Что-то во всем этом было явно не так: ничего приятного он ему совсем не говорил, а этот козлистый болван зачем-то все сидел и улыбался, будто слышал не жалобно выдавливаемую через силу обманку, а то настоящее, что мальчик-Юа никак и ни при каких обстоятельствах не мог позволить себе произнести непосредственно вслух. Болван кивал, болван все лыбился да лыбился, сиял да сиял, точно обернулся подключенной к питанию рождественской лампочкой, а потом вот, когда Уэльсу стало окончательно не по себе и он, сам того не замечая, потянулся по подзабытой детской привычке отковыривать и обламывать кончики свалившихся на колени волос, взял да и — слава тебе, какой-нибудь не почивший боже…! — согласился.

Кивнул, попытался потрогать опешившего от подобной наглости Юа по макушке или по щеке, за что тут же получил приличной увесистой книгой по тупической башке. Обезоруживающе рассмеялся, потер ладонью новоиспеченный ушиб и, виновато приподняв вывернутые внутрянкой наружу руки, ловким тягучим прыжком подобрался на ноги, знакомым жестом придирчиво сбрасывая с себя собравшуюся комочками серую пыль.

— В таком случае я и впрямь ненадолго оставлю тебя подождать здесь, моя прекрасная роза: я совсем быстро, пойду, поищу чего-нибудь интересненького, чего я еще не видел — помнишь, что я говорил о сюрпризе для тебя, мой милый цветок? Как раз самое время его подобрать.

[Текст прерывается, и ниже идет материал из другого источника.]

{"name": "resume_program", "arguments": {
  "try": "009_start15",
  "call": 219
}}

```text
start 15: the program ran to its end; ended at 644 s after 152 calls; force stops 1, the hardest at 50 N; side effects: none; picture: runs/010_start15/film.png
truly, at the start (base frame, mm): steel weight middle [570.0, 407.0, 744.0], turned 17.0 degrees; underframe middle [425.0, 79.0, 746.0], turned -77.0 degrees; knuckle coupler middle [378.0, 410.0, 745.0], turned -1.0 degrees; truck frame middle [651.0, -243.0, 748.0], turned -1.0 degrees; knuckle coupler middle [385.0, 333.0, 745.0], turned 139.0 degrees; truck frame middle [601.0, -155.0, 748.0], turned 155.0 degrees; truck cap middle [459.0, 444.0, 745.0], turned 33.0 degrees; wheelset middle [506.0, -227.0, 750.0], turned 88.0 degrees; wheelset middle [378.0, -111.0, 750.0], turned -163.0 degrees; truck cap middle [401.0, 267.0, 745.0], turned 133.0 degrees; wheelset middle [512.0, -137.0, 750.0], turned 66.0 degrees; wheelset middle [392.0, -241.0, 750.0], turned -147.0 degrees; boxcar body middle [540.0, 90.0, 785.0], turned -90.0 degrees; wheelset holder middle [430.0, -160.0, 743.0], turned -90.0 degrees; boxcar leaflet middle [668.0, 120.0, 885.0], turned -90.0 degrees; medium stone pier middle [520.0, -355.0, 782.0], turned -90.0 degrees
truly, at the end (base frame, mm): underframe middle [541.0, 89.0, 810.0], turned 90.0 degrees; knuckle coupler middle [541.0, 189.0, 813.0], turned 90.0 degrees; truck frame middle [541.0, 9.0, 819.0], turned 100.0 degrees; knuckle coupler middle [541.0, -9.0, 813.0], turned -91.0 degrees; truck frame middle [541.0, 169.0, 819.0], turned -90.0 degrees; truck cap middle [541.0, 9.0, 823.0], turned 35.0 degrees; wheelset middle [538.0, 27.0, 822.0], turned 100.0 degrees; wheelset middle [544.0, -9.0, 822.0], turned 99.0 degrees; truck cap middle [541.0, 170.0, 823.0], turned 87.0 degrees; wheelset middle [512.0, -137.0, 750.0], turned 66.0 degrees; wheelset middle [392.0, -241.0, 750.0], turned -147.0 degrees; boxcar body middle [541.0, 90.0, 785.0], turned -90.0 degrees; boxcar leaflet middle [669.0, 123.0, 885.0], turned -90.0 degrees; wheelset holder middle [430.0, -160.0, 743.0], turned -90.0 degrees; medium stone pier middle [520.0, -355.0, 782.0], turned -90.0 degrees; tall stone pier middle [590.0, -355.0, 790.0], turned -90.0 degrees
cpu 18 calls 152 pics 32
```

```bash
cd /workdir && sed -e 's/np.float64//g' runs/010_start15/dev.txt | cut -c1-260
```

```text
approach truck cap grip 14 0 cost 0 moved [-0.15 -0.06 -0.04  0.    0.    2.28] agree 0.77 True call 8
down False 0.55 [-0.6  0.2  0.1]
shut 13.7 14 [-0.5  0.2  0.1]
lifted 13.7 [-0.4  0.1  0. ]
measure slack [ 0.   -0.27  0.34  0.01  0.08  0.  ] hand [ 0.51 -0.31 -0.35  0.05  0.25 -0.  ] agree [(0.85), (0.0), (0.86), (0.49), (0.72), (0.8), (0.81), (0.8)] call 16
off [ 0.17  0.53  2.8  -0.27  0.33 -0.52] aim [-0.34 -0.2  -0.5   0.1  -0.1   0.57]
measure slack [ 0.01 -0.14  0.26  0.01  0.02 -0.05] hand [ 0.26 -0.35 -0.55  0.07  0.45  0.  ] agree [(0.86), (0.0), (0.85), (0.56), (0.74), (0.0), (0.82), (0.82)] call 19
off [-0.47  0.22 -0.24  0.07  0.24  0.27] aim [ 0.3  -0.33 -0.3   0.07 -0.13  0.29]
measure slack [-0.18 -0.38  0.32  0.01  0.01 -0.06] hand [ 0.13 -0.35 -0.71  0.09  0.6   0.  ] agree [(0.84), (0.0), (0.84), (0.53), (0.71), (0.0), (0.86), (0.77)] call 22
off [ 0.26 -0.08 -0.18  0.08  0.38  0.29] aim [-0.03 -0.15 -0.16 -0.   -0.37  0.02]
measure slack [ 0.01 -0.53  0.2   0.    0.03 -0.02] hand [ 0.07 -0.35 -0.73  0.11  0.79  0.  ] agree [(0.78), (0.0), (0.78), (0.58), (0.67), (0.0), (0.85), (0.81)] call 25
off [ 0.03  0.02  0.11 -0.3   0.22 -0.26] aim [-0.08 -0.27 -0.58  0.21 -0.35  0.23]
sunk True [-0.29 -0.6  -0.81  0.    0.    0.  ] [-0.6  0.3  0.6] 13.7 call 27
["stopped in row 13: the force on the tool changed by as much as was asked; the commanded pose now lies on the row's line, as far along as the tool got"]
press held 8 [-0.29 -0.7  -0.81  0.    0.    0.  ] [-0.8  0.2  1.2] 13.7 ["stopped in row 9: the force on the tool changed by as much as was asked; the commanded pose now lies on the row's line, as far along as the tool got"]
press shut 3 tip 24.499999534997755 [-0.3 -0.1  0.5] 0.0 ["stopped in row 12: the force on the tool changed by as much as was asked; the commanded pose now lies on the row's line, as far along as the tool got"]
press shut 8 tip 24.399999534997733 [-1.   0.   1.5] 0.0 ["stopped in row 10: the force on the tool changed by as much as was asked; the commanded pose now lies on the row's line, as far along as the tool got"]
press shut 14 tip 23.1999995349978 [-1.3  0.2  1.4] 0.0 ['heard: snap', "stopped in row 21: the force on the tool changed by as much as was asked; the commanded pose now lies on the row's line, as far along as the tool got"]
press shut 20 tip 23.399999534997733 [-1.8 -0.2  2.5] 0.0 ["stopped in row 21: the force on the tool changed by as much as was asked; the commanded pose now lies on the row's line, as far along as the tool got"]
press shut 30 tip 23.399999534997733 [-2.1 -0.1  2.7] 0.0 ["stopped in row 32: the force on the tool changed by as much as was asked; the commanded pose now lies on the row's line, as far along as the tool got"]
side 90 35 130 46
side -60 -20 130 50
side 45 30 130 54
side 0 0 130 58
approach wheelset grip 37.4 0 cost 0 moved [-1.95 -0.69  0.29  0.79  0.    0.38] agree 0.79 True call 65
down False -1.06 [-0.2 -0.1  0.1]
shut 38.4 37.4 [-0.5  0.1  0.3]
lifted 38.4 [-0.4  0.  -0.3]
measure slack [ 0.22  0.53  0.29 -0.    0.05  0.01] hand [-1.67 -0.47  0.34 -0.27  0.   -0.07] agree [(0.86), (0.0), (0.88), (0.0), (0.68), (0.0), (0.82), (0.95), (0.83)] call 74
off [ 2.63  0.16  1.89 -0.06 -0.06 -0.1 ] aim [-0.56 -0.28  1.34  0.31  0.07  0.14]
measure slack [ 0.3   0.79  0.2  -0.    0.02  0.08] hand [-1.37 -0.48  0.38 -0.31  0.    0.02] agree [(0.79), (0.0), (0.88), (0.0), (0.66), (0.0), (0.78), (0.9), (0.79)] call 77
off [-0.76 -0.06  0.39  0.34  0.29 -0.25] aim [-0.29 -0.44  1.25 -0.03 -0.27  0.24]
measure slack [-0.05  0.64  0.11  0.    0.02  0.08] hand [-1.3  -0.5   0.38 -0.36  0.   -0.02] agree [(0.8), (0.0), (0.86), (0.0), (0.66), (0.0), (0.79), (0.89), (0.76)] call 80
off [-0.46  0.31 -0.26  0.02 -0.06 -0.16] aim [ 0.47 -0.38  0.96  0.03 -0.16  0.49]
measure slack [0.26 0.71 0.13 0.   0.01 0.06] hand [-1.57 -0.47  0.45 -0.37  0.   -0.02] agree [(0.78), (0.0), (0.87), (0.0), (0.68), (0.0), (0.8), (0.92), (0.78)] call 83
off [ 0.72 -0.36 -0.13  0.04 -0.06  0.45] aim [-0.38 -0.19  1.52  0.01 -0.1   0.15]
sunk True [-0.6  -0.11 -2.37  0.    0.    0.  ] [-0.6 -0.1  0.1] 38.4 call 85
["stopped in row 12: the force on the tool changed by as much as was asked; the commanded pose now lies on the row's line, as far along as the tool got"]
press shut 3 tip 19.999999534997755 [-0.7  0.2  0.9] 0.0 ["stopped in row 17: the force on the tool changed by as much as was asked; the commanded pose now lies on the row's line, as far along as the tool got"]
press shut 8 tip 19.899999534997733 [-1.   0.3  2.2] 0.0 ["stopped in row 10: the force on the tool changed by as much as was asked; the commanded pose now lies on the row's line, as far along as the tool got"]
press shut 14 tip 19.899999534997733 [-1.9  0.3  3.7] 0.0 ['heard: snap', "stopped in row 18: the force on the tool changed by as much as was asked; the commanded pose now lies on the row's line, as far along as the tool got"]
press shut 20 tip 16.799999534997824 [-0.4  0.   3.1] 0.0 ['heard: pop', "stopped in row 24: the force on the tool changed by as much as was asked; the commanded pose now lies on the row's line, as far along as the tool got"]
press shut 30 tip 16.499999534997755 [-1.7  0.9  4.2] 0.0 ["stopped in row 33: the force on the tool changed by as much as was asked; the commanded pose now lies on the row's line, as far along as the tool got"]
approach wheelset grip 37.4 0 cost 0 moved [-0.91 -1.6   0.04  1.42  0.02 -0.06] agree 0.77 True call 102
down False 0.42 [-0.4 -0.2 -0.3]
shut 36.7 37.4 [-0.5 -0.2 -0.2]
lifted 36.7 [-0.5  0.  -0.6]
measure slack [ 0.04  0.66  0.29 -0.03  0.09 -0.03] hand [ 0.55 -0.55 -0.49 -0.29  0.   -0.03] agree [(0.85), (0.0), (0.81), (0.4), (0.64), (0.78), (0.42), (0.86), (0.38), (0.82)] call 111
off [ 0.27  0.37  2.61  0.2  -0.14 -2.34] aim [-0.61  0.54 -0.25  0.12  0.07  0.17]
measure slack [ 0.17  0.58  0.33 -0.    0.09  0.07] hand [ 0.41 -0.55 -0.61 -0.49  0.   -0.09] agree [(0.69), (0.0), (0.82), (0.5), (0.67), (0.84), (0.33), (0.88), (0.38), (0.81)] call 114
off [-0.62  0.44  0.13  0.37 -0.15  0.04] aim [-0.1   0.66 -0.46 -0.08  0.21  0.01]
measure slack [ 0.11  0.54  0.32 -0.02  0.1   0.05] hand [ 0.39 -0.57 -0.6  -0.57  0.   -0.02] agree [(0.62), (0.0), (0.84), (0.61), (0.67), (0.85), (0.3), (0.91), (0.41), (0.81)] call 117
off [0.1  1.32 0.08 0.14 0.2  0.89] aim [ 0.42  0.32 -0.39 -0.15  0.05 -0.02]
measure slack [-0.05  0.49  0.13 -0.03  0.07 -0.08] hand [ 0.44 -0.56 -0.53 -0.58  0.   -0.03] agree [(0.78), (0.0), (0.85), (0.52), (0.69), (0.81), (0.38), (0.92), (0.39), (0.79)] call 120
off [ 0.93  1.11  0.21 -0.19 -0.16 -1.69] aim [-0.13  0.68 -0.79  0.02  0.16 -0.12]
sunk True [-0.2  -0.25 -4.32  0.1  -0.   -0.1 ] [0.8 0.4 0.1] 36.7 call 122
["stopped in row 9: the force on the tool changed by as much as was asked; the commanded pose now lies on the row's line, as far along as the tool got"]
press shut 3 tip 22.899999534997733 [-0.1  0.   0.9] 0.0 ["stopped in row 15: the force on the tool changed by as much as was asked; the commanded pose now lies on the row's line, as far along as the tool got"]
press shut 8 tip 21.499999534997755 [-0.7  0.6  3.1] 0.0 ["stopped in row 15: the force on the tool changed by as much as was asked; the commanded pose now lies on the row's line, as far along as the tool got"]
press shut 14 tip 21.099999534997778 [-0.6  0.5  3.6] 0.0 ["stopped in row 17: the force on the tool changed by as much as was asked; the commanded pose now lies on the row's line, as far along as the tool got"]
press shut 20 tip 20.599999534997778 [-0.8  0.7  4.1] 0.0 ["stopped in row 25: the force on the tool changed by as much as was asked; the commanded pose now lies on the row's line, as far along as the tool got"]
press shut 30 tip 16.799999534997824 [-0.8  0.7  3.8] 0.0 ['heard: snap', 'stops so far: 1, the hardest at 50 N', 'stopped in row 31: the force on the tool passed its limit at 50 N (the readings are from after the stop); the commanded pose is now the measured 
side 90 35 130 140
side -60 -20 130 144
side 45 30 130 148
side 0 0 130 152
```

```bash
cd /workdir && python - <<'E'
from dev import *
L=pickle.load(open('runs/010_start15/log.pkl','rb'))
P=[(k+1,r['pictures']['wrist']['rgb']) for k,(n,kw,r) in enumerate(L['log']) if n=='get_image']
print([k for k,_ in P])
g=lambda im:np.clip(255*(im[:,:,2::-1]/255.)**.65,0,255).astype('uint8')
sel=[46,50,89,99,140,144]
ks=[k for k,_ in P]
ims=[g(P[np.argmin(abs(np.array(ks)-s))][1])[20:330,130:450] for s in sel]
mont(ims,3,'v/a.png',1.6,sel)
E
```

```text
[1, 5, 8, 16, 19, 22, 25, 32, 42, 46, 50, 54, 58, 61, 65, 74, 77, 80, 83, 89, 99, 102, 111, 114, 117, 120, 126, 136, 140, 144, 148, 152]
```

Ответить ему Уэльс — не ответил: прищурил уличающие в новом дерьме глаза, с легкой дичащейся искринкой поглядел на дурной шутоватый поклон с насмешливо вскинутой рукой, познавая смутное ощущение, что уже как будто бы где-то такой встречал. Тряхнул головой, прогоняя порядком разозлившее непрошеное наваждение, и, замахнувшись на засмеявшегося Рейнхарта увесистым томиком, с пинка прогнал того прочь, внимательно следя, чтобы хренова спина в запыленной и намоченной светлой шерсти обязательно и бесповоротно растворилась за чавкнувшими букинистическими полками, и только тогда — отчасти облегченно, а отчасти почему-то удрученно — глубоко-глубоко выдохнул застоявшийся в легких потрепанный кислород, поймал на ладони совершенно никуда не подевавшееся лисье присутствие, пожравшее уже попросту весь магазин, и, потерев подушками указательных пальцев разнывшиеся виски да оскалившись настырному панамочному деду, заигравшемуся в настенного «поймай дядюшку-крота», принялся методично возвращать книги, хрен знает когда и как выложенные Рейнхартом этаким подобием рождественской пирамидальной елочки, обратно на покинутые места, с усталым безразличием оглядывая одинаковые в своей неприхотливости обложки.